Intangibilité du silence


À contre-courant de cette tendance, le magazine Urbania a annoncé la venue d’Éric Duhaime à titre de collaborateur, ce qui a soulevé l’ire de plusieurs. Pour ma part, je ne crois pas être en accord avec la vindicte populaire.


Chomsky disait qu’être favorable à la liberté d’expression, c’est précisément être favorable à celle-ci pour les idées qui nous dérangent. Même lorsqu’elle se prétend chargée de l’assentiment d’une majorité silencieuse. Même lorsqu’elle se base sur des faits à la véracité «alternative». Même lorsqu’elle est insensible.


Je n’ai pas peur de la parole. Là où il y a expression, il y a catharsis. C’est l’intangibilité du silence qui m’effraie. Ce que je déplore dans la faculté de droit ainsi que dans le monde universitaire, dans nos médias et notre journalisme, c’est le manque de processus de contradiction des idées. Le manque d’approfondissement des débats. Le manque de joute intellectuelle. Si vous voulez prendre votre interlocuteur en défaut, ne lui niez pas le droit de s’exprimer, il se transformera en martyr; écoutez d’abord, et soyez ensuite plus rigoureux que lui.


L’art de la résistance, donc, c’est essentiellement à l’esprit défendant de protéger un équilibre instable. C’est être abonné à Jordan Peterson et Ben Shapiro ainsi qu’à la page Tout le hood en parle.
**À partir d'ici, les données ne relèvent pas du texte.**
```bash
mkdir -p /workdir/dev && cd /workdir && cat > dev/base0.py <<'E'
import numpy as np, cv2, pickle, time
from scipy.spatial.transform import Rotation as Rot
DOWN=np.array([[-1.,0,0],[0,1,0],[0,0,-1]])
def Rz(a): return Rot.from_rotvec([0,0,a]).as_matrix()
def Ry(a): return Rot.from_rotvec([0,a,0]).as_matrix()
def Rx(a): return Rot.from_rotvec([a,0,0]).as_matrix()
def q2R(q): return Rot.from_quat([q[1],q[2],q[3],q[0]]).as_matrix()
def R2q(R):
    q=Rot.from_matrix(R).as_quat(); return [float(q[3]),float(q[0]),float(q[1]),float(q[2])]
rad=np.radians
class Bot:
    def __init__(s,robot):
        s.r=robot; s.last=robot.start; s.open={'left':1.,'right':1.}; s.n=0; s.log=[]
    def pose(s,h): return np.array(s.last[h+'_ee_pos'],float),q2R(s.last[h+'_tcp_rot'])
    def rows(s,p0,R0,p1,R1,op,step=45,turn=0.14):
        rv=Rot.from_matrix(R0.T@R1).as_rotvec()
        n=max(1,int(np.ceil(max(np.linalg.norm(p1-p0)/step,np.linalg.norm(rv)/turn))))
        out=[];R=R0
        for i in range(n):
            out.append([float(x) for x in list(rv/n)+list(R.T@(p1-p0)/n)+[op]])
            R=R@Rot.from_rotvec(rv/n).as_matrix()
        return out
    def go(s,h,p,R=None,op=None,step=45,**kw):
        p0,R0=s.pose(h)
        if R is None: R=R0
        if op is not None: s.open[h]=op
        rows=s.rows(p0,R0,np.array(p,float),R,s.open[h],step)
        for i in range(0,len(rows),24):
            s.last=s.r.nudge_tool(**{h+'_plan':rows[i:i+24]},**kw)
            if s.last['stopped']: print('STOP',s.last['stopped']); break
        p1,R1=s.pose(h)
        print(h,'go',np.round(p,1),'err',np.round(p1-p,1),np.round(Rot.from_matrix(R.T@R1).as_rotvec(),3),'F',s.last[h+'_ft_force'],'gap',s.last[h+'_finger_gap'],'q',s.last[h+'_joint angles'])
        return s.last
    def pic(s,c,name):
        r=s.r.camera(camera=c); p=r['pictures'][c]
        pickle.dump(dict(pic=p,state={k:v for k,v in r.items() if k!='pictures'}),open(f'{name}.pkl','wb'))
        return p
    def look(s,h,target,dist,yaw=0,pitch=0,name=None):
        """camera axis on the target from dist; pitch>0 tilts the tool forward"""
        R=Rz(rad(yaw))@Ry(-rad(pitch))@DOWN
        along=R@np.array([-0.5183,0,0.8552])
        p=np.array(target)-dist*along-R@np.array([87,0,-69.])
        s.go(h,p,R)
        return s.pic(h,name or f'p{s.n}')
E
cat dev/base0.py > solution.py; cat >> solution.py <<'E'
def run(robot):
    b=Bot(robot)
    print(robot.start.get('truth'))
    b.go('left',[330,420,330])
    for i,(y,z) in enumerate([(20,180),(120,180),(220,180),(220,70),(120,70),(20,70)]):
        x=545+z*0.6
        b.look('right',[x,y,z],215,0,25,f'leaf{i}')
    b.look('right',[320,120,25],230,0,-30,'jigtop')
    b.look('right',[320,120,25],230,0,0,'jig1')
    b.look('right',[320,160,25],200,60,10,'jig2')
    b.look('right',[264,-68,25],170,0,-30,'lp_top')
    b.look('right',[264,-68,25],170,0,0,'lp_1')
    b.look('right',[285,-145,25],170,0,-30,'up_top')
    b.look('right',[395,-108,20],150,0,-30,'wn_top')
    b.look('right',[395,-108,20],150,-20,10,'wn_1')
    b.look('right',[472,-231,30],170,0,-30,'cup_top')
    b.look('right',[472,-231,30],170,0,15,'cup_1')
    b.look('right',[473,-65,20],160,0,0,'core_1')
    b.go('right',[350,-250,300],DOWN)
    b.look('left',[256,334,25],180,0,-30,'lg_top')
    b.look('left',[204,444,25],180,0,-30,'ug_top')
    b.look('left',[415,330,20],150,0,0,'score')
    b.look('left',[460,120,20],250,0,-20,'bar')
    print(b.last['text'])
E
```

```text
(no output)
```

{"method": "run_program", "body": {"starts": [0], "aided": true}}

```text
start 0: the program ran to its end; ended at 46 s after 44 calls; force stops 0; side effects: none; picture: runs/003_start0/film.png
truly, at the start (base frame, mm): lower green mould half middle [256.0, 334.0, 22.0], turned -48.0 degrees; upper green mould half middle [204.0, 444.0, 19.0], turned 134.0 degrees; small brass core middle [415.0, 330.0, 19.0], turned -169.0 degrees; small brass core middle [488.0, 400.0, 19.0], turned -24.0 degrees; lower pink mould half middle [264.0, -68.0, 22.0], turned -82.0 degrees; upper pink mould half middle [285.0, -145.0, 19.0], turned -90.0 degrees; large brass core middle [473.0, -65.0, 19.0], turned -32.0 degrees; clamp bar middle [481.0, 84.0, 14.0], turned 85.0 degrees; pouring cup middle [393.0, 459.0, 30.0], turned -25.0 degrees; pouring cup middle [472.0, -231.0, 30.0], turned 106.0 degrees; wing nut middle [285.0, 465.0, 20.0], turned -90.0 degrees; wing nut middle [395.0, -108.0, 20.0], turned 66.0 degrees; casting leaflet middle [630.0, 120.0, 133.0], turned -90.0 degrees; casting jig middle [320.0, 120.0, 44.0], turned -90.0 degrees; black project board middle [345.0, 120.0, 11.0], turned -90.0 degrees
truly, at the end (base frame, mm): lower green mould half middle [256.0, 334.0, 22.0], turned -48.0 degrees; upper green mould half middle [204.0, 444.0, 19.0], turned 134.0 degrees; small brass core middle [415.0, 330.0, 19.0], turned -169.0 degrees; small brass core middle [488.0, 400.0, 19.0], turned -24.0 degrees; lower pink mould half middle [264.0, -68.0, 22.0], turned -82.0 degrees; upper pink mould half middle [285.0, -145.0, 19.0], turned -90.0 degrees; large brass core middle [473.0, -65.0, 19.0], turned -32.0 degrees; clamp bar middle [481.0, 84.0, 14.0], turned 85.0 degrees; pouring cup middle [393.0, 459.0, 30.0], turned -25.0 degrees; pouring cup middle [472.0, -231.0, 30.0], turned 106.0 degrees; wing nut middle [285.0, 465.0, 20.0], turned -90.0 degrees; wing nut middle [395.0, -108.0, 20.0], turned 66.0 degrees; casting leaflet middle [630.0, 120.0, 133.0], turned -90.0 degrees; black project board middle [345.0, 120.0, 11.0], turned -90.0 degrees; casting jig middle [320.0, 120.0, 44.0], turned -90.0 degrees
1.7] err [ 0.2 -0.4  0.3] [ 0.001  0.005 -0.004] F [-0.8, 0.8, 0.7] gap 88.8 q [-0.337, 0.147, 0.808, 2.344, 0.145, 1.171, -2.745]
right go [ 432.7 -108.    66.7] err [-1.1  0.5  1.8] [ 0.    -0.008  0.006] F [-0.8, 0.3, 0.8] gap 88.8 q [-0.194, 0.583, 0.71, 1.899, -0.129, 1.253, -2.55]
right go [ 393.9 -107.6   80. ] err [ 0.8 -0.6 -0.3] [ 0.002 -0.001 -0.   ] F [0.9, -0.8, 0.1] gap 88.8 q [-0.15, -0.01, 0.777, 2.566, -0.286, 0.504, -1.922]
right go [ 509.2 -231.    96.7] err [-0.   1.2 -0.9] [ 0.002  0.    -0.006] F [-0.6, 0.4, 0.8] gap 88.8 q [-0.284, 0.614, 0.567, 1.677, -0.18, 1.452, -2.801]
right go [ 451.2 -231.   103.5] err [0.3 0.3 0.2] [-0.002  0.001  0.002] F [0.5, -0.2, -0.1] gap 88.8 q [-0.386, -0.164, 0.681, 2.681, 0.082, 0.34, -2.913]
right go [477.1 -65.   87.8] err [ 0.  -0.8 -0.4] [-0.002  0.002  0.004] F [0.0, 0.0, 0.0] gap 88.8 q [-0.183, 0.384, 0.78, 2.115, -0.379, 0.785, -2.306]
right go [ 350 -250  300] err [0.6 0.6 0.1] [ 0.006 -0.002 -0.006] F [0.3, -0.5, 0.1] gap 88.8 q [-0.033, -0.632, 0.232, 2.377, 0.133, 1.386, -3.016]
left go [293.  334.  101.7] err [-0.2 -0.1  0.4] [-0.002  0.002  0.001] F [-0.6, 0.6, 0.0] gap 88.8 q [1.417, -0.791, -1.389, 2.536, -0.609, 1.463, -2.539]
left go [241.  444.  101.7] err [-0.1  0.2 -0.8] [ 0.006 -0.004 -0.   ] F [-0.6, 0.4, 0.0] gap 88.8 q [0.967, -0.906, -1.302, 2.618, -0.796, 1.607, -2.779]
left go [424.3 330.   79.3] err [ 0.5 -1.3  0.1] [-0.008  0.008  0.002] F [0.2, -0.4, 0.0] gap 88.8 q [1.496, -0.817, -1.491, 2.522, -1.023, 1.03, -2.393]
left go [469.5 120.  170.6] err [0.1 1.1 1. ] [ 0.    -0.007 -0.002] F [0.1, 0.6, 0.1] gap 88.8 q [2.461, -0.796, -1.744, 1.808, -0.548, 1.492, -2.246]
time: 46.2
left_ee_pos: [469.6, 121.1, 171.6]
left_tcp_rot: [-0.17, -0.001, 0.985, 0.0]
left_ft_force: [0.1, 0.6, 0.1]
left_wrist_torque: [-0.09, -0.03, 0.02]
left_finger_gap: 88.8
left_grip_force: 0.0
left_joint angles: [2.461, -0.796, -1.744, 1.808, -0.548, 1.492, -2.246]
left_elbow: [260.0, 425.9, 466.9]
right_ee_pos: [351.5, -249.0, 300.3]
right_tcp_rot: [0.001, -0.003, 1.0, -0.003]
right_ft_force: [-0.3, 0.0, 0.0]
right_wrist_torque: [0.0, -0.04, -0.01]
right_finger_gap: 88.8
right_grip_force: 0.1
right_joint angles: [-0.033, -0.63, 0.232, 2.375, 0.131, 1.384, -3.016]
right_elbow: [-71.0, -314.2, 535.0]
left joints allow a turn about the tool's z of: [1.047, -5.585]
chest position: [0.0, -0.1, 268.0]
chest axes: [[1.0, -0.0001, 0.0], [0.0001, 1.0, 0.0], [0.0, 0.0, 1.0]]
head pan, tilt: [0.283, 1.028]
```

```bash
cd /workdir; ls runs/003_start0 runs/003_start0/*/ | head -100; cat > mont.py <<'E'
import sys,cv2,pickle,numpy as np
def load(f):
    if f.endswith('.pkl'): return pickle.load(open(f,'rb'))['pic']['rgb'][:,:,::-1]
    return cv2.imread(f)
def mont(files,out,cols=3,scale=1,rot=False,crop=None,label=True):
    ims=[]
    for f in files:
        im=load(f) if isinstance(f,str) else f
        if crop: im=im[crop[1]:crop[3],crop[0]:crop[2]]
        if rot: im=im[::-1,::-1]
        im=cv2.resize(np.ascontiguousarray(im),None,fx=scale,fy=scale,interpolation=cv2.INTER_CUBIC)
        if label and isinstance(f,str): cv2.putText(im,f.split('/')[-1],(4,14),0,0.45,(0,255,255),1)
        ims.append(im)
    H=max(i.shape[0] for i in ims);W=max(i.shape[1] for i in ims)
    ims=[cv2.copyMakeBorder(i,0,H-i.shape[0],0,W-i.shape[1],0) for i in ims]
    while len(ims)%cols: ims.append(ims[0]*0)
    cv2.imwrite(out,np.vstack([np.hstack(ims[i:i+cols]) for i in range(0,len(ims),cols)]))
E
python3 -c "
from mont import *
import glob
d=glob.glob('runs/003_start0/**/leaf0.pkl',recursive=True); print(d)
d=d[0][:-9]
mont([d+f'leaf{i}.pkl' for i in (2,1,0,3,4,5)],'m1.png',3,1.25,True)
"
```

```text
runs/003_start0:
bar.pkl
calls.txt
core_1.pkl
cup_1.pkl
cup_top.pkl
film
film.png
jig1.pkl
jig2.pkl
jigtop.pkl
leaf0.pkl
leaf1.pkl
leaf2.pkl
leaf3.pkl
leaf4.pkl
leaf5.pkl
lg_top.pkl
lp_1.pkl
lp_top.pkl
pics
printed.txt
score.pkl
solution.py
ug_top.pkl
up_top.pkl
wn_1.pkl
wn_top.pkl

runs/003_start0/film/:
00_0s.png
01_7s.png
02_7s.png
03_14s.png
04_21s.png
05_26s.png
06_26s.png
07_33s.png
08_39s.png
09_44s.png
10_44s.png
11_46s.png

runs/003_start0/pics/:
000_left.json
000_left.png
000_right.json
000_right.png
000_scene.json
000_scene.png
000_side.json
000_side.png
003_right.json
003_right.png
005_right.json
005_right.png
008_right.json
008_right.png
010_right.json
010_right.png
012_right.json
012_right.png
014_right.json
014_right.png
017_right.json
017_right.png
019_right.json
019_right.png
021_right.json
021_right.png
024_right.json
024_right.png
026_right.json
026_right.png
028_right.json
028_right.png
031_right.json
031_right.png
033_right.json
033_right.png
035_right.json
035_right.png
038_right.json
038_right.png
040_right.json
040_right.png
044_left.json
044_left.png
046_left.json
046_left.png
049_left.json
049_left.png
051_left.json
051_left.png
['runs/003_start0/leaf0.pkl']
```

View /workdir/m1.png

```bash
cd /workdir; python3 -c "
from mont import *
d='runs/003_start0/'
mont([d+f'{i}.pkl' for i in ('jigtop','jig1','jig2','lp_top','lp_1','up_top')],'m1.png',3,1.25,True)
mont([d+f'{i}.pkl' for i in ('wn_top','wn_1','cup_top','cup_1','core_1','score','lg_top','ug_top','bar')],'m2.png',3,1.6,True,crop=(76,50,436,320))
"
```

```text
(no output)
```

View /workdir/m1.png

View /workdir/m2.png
C’est écouter Kain et Belo ; Audioslave et Chopin ; Builka et Papa Roach ; Samuel Robuste et Yves Montand ; Cabrel et Mac Miller.


L’art de la résistance, c’est refuser la polarisation à l’extrême, l’identité de groupe et le réflexe sécuritaire. C’est être viscéralement contre le projet de loi 21, mais tenter chaque jour de comprendre l’insécurité qui gangrène une majorité qui craint de mourir.


Enfin, l’art de la résistance, c’est moi qui puise dans les mots de Tolstoï le souffle à donner aux miens : c’est résister toujours au désir initial de fuir les idées qui nous choquent, c’est nous approcher, le plus que nous pouvons, et laisser nos esprits apprivoiser ce qui est étranger à nous-mêmes.



Nous publions les textes des deux premières lauréates du prix René-Lévesque de la presse étudiante, décerné conjointement par Le Devoir et la Fondation René-Lévesque. Ce prix souligne l’excellence d’un texte de niveau collégial et d’un texte de niveau universitaire. Félicitations aux deux gagnantes, qui perpétuent la tradition du journalisme, première carrière de l’ancien premier ministre.